Convertirse en autoridad implica renunciar al “todo el mundo lo hace”. Ahondemos en este argumento: “todo el mundo lo hace” o “es la realidad de muchos uruguayos”. Que mucha gente evada impuestos, o que mucha gente robe, no convierte a evadir impuestos o robar en algo bueno. Pero más allá de descartar de plano la validez de este argumento, sería únicamente válido para aquellos ciudadanos que no representan a nadie. El político no debe ser un reflejo de la sociedad, debe ser una brújula moral y cívica. La respuesta de algunos jerarcas generalizando para minimizar estas faltas, es lo que Albert
Camus advertía diciendo que quien buscaba justificar sus errores en los errores de los demás, no solamente rompe la norma, sino que renuncia a su propia autoridad moral. Ya no puede exigir nada sin ser incoherente. Sería realmente preocupante si nosotros como sociedad empezamos a caer en esta cultura de permisividad. Si no exigimos a nuestros representantes a cumplir la Ley a rajatabla, ¿quiénes son ellos entonces para legislar e imponernos normas a nosotros? ¿No es algo completamente incoherente? La responsabilidad, entonces, recae en nosotros, los ciudadanos de a pie, donde
debemos empezar a exigir a todo el espectro político a convertirse en eso, en ejemplos, en faros morales.

Son ellos quienes deben cumplir las normas que ellos mismos, o sus predecesores, han votado. También me parece pertinente aclarar que sería lamentable que estos hechos se conviertan en una cacería de brujas de parte de las facciones políticas, donde representantes de un lado o del otro gasten el tiempo legislativo en sacar “los muertos del ropero” de sus adversarios.

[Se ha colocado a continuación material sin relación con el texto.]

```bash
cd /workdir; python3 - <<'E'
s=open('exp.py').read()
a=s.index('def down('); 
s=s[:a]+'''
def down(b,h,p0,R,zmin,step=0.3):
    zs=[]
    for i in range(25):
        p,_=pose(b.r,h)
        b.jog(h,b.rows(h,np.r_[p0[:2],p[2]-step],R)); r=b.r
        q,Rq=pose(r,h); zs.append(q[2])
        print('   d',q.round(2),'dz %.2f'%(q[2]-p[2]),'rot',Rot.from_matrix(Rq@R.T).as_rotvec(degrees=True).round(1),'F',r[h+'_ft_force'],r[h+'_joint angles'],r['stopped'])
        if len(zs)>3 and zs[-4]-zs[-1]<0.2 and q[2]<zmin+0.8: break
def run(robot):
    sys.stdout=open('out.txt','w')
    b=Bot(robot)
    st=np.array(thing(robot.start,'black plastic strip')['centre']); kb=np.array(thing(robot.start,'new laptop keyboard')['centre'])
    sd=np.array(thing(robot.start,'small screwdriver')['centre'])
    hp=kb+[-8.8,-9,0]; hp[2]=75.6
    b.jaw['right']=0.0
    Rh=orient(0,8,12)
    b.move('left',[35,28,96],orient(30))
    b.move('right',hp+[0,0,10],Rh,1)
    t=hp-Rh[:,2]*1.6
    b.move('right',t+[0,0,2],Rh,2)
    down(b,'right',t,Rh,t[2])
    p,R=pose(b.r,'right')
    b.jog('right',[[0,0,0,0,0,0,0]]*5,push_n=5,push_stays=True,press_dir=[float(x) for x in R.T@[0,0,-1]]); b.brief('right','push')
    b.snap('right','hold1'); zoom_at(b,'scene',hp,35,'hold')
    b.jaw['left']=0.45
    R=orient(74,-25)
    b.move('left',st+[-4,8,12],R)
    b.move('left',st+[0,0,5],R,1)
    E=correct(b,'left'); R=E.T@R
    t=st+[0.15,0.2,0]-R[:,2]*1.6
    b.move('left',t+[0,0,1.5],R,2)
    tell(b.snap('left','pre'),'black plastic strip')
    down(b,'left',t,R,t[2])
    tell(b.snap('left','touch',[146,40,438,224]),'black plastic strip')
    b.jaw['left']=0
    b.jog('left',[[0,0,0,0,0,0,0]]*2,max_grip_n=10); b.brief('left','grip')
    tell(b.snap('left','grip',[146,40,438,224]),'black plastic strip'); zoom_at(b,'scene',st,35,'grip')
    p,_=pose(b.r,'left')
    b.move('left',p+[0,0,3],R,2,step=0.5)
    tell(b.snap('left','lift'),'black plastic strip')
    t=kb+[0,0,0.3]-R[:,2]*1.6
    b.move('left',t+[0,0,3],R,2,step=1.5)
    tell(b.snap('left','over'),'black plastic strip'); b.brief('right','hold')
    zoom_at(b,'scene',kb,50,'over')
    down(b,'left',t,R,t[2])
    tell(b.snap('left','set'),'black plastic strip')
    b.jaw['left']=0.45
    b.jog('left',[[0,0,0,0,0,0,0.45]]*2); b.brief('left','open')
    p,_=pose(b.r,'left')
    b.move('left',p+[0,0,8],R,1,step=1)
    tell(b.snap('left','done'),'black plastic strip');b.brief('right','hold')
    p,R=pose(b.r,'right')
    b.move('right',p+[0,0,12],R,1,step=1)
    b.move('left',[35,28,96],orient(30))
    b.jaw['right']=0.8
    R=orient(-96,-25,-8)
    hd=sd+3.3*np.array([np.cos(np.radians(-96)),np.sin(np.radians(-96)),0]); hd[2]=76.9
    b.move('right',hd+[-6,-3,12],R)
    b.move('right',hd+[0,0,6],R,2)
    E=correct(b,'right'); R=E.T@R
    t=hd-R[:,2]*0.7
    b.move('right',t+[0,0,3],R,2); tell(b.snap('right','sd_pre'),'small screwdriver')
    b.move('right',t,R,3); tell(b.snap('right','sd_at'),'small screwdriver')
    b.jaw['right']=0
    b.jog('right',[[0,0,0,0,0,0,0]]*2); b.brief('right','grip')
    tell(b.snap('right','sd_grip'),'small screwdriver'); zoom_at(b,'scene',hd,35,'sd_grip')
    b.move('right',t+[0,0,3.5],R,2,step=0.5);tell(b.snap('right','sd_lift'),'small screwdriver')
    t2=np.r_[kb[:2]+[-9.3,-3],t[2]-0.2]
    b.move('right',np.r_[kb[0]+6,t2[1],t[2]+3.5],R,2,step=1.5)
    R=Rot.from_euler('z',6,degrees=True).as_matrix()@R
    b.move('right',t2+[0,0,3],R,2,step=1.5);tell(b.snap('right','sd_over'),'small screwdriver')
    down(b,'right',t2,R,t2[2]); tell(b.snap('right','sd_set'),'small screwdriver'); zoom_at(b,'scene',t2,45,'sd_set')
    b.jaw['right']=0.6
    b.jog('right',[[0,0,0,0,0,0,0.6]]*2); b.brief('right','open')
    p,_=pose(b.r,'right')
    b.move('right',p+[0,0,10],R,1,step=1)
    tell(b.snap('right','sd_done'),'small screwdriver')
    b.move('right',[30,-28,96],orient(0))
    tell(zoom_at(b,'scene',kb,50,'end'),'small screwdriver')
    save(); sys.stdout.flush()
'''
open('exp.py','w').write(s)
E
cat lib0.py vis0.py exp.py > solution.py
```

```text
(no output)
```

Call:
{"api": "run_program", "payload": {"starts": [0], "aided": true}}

El país no puede perder tiempo en que esto se personalice y termine por estancar en el parlamento iniciativas mucho más urgentes.


Entiendo que esta tarea debe ser ejercida, de manera imparcial, por el periodismo de investigación, quien a través de su trabajo haga que los ciudadanos seamos conscientes de la realidad de nuestros políticos. En síntesis: es tarea del periodismo señalar estas incoherencias, pero del sistema político impedir que se conviertan en armas de guerra interna. Tal vez no podamos cambiarlo todo, pero sí decidir qué aceptamos como normal. ¿Y si el primer paso para cambiar la política fuera exigir coherencia moral, no solo legal?